CMS Data: 25% of Physicians Account for Most Medicare Spending

CMS gave the public unprecedented access to Medicare physician payment data today.

The newly released data set includes information on more than 880,000 healthcare professionals across the country who received a total of $77 billion in Medicare Part B fee-for-service payments in 2012. With the data, it's possible to compare 6,000 different types of services, procedures and payments received by individual providers, according to HHS.

The New York Times has already analyzed the data and found a small fraction of physicians account for a significant amount of Medicare spending. According to the Times, about 2 percent of physicians received about $15 billion in Medicare payments. Furthermore, only 25 percent of physicians accounted for 75 percent of Medicare spending. In 2012, 100 physicians — mainly eye and cancer specialists —received a total of $610 million from Medicare, according to the analysis.

The American Medical Association has released a statement saying that while the organization is "committed to transparency and the availability of information for patients to make informed decisions about their medical care," it has some concerns about CMS' release of physician data.

"We believe that the broad data dump today by CMS has significant short-comings regarding the accuracy and value of the medical services rendered by physicians," AMA President Ardis Dee Hoven, MD, said in the statement. "Releasing the data without context will likely lead to inaccuracies, misinterpretations, false conclusions and other unintended consequences."

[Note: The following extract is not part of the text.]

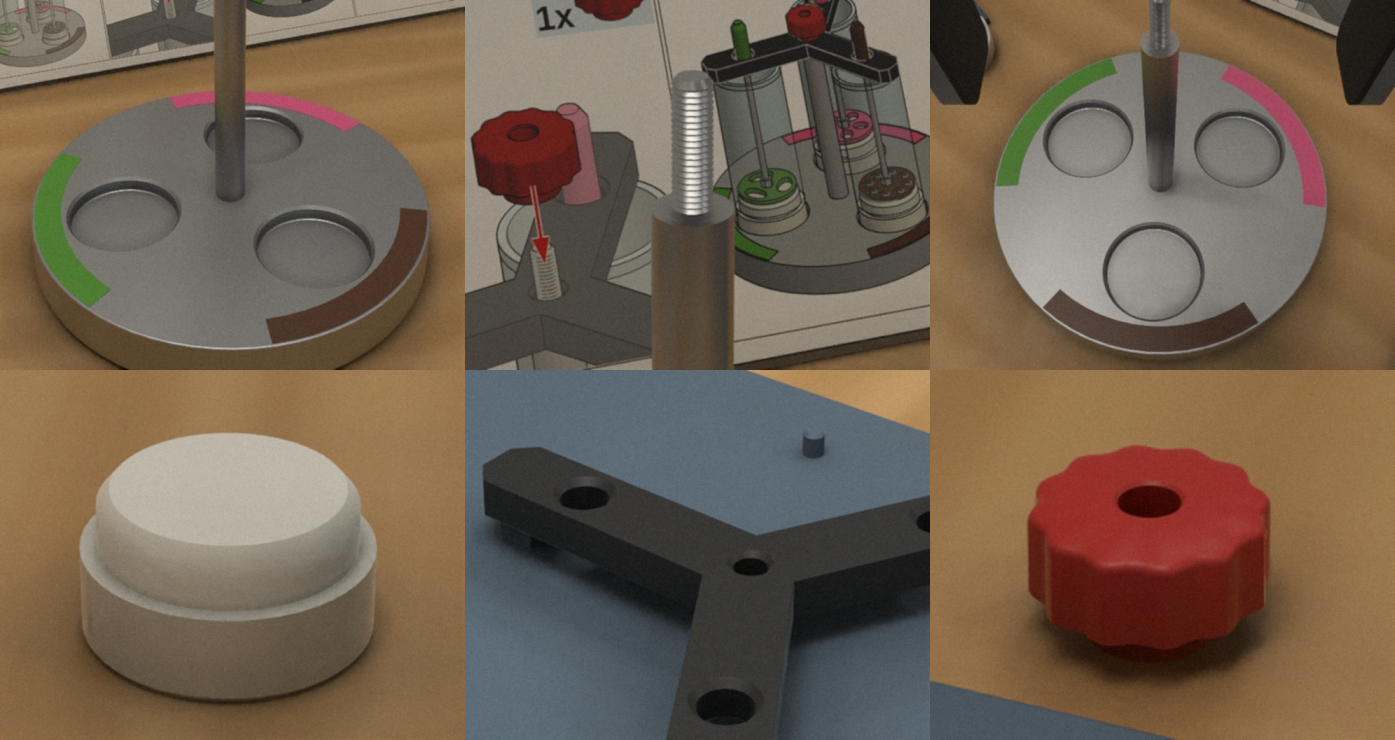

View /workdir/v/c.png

The Medical Group Management Association also released a statement from Susan Turney, MD president and CEO of MGMA, expressing concerns about the data. "MGMA supports the constructive release of cost and quality data information to benefit Medicare beneficiaries," Dr. Turney said in the statement. "However, the decision by [CMS] to release Medicare physician claims data is problematic, and without the proper context and safeguards in place, it will be detrimental to patients and physicians."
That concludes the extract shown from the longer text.